When you take a step back and look at the gaming industry, you can see that there's been an incredible shift in power over the past two decades. When Steve Wynn built The Mirage in Las Vegas he was taking a massive risk and had to rely on junk bonds from Wall Street to finance his project.

But today, gaming companies not only have better balance sheets, they have the scale and cash flow to pick and choose expansion opportunities, both versus smaller competitors as well as in relation to markets where they operate. That shift in bargaining power should lead to strong returns for at least the next decade, even as gaming expands across Asia.

As countries like Japan look to open up gambling, they're looking for massive resorts like the $5.7 billion Marina Bay Sands that Las Vegas Sands built in Singapore. Image courtesy of Las Vegas Sands.

To the winner goes the spoils
Las Vegas Sands (LVS -8.66%), Wynn Resorts (WYNN -1.42%), and MGM Resorts (MGM 0.02%) were already industry powers when they entered Macau, but the region grew so fast and to such scale that they've become behemoths of the industry.

Below, I've provided a list of total assets and operating cash flows for six of the largest gaming companies in the U.S.

 

Total Assets

Operating Cash Flow (ttm)

Las Vegas Sands 

$22.7 billion

$4.44 billion

Wynn Resorts 

$8.4 billion

$1.68 billion

MGM Resorts 

$26.1 billion

$1.31 billion

Boyd Gaming 

$5.7 billion

$277.0 million

Penn National Gaming 

$2.2 billion

$440.8 million

Pinnacle Entertainment 

$5.2 billion

$161.1 million

Source: SEC Filings

Note that Las Vegas Sands, Wynn, and MGM have considerably more in assets, but more importantly are generating much higher annual cash flow. The other company that can compete with the big names is Melco Crown (MLCO -2.66%), which is based in Asia and had $8.8 billion in assets and generated $1.3 billion in EBITDA last year.

Melco Crown's City of Dreams is just one of many mega resorts in Macau that spit off billions in cash to operators. Image courtesy of Melco Crown.

The reason this size and cash flow is important is because when new gaming markets open up they're not looking for small, regional casinos; they're looking for multibillion dollar tourist grabbing mega resorts.

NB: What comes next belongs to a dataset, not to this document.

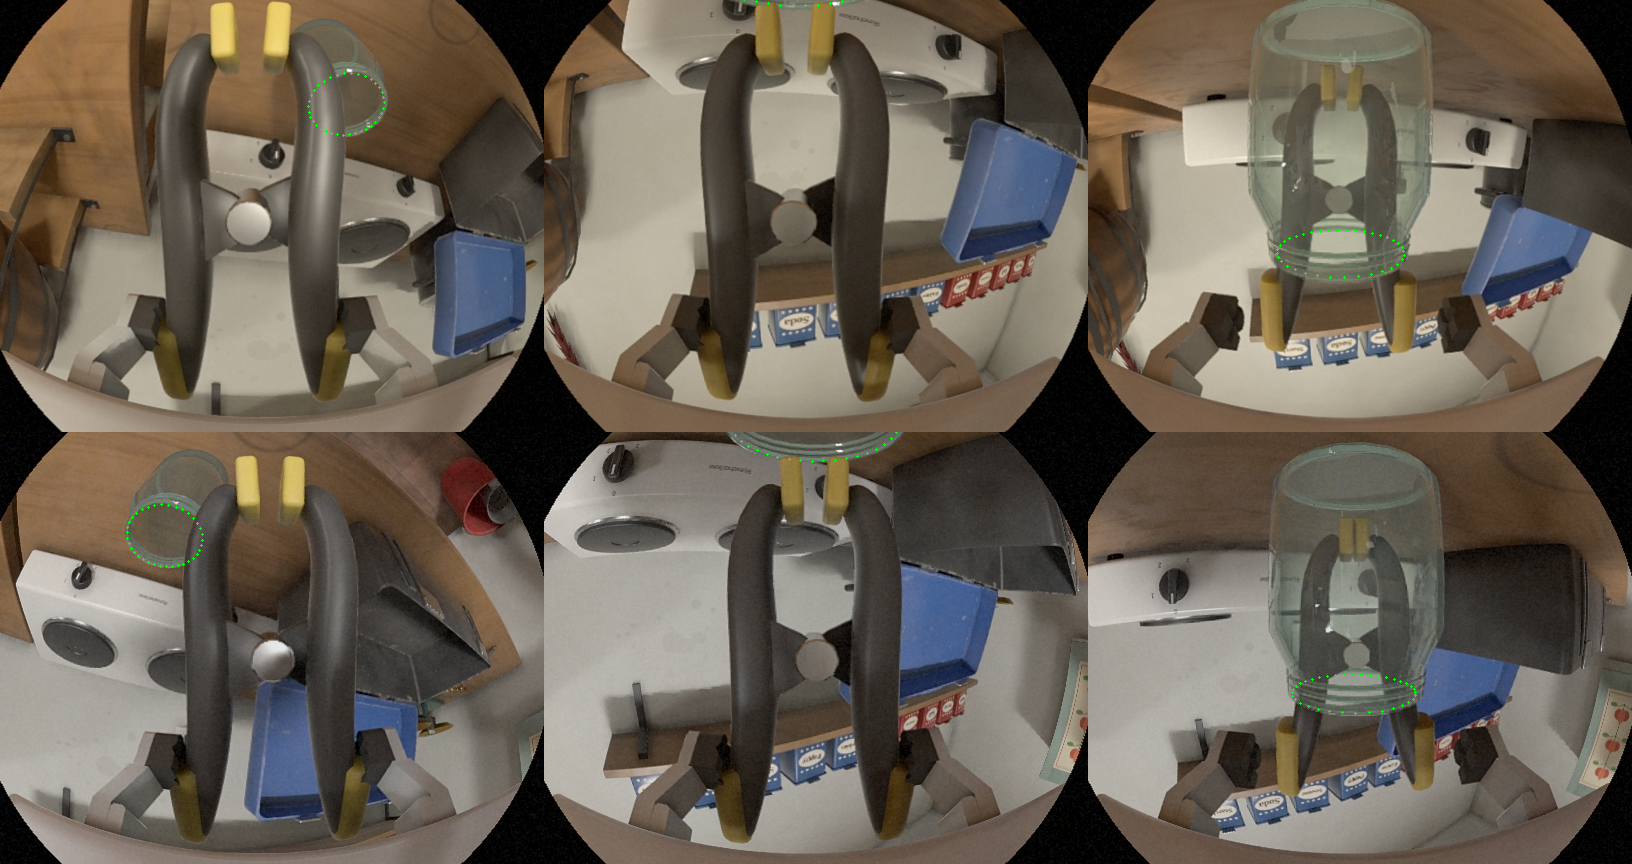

There are only a handful of companies in the world that can build those resorts, so it's essentially an oligopoly for the big players in gaming.

Japan is the market that will be hotly contested when regulations are written, but don't think that the competition will kill profits. Singapore was also hotly contested and cost $5.7 billion to build. But since the project opened in 2010, it's generated $4.9 billion in EBITDA, nearly paying for itself in just over three years.

The economics are just as good, if not better in Macau, and as cash builds these companies have the ability to build bigger and more elaborate projects.

Penn National's resort in St. Louis simply isn't the size and scope that new and profitable markets are looking for. Image courtesy of Penn National.

The companies that can win in the billion dollar gaming business
Small companies like Penn National, Pinnacle Entertainment, Boyd Gaming, and even Caesars Entertainment (which is primarily a regional gaming company) are going to have a hard time expanding beyond smaller, more regional resorts because of their smaller balance sheets and lower cash flow. They just can't build a $5 billion resort at the drop of a hat and today that's where the big profits are.

Las Vegas Sands, Wynn Resorts, Melco Crown, and even MGM Resorts have the size and know-how to pull off those projects. When you add in Galaxy, which operates in Macau, and Genting Group, which owns the other license in Singapore and is building in Las Vegas, I see six major competitors for the expansion of gaming around the globe and particularly in Japan. As Asia grows and gaming expands it's these companies that will slowly grow their footprints.

In my opinion, there's really no reason to look past these companies when looking at gaming stocks because the casino business has become about scale and they are the short list of companies that can still compete.